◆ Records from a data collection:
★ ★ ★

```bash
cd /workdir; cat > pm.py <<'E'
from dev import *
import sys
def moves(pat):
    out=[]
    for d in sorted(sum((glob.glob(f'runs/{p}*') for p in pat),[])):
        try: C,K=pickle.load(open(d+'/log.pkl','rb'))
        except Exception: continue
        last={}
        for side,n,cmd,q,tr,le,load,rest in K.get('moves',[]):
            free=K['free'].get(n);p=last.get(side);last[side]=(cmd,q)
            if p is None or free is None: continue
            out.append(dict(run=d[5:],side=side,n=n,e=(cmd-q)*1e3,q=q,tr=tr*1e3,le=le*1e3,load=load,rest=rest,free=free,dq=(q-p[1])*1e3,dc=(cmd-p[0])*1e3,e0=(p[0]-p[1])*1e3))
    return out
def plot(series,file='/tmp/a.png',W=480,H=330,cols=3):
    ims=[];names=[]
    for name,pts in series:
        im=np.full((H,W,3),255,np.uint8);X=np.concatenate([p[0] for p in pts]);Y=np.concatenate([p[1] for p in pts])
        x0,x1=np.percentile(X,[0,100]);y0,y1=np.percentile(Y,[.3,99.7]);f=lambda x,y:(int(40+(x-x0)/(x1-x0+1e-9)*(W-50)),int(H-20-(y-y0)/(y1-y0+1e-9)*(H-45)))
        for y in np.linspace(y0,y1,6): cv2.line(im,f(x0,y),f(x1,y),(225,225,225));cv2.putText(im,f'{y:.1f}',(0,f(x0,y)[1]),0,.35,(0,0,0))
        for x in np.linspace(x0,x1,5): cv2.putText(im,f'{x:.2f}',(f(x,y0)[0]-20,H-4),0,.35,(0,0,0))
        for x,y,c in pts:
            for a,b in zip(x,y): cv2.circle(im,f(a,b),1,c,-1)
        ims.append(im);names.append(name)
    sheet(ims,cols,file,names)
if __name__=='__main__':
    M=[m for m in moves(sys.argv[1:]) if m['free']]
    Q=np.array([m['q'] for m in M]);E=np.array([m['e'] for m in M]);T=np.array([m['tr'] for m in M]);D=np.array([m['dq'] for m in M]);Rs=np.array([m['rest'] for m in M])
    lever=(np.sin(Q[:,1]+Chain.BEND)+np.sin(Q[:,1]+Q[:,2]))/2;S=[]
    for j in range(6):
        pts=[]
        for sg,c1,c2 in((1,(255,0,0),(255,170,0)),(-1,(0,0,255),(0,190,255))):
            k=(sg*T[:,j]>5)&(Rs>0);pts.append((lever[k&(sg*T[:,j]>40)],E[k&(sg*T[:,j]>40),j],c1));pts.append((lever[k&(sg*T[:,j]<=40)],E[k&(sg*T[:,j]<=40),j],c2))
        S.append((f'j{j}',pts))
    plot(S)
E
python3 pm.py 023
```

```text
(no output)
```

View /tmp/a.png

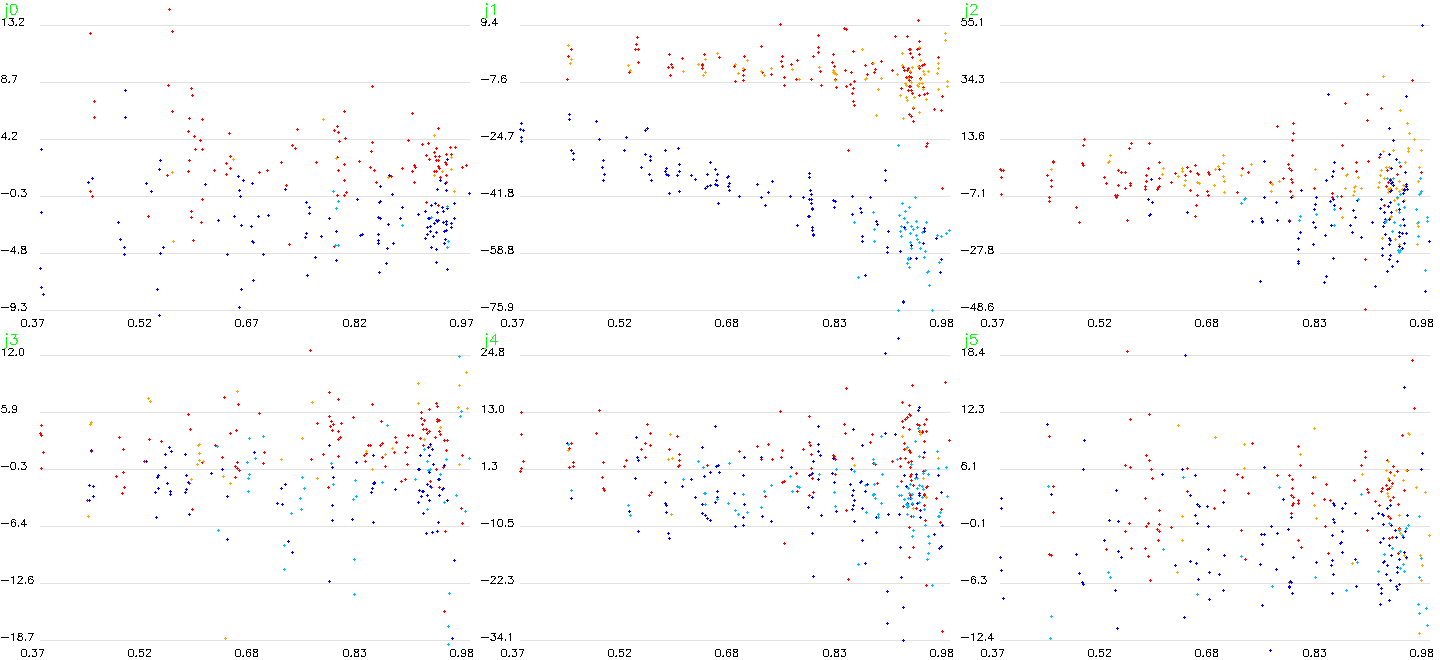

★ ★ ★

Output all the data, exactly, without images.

```bash
cd /workdir; cat > pm.py <<'E'
from dev import *
import sys
def moves(pat):
    out=[]
    for d in sorted(sum((glob.glob(f'runs/{p}*') for p in pat),[])):
        try: C,K=pickle.load(open(d+'/log.pkl','rb'))
        except Exception: continue
        last={}
        for side,n,cmd,q,tr,le,load,rest in K.get('moves',[]):
            free=K['free'].get(n);p=last.get(side);last[side]=(cmd,q)
            if p is None or free is None: continue
            out.append(dict(run=d[5:],side=side,n=n,e=(cmd-q)*1e3,q=q,tr=tr*1e3,le=le*1e3,load=load,rest=rest,free=free,dq=(q-p[1])*1e3,dc=(cmd-p[0])*1e3,e0=(p[0]-p[1])*1e3))
    return out
def plot(series,file='/tmp/a.png',W=480,H=330,cols=3):
    ims=[];names=[]
    for name,pts in series:
        im=np.full((H,W,3),255,np.uint8);X=np.concatenate([p[0] for p in pts]);Y=np.concatenate([p[1] for p in pts])
        x0,x1=np.percentile(X,[0,100]);y0,y1=np.percentile(Y,[.3,99.7]);f=lambda x,y:(int(40+(x-x0)/(x1-x0+1e-9)*(W-50)),int(H-20-(y-y0)/(y1-y0+1e-9)*(H-45)))
        for y in np.linspace(y0,y1,6): cv2.line(im,f(x0,y),f(x1,y),(225,225,225));cv2.putText(im,f'{y:.1f}',(0,f(x0,y)[1]),0,.35,(0,0,0))
        for x in np.linspace(x0,x1,5): cv2.putText(im,f'{x:.2f}',(f(x,y0)[0]-20,H-4),0,.35,(0,0,0))
        for x,y,c in pts:
            for a,b in zip(x,y): cv2.circle(im,f(a,b),1,c,-1)
        ims.append(im);names.append(name)
    sheet(ims,cols,file,names)
if __name__=='__main__':
    M=[m for m in moves(sys.argv[1:]) if m['free']]
    Q=np.array([m['q'] for m in M]);E=np.array([m['e'] for m in M]);T=np.array([m['tr'] for m in M]);D=np.array([m['dq'] for m in M]);Rs=np.array([m['rest'] for m in M])
    lever=(np.sin(Q[:,1]+Chain.BEND)+np.sin(Q[:,1]+Q[:,2]))/2;S=[]
    for j in range(6):
        pts=[]
        for sg,c1,c2 in((1,(255,0,0),(255,170,0)),(-1,(0,0,255),(0,190,255))):
            k=(sg*T[:,j]>5)&(Rs>0);pts.append((lever[k&(sg*T[:,j]>40)],E[k&(sg*T[:,j]>40),j],c1));pts.append((lever[k&(sg*T[:,j]<=40)],E[k&(sg*T[:,j]<=40),j],c2))
        S.append((f'j{j}',pts))
    plot(S)
E
python3 pm.py 023
```

```text
(no output)
```

View /tmp/a.png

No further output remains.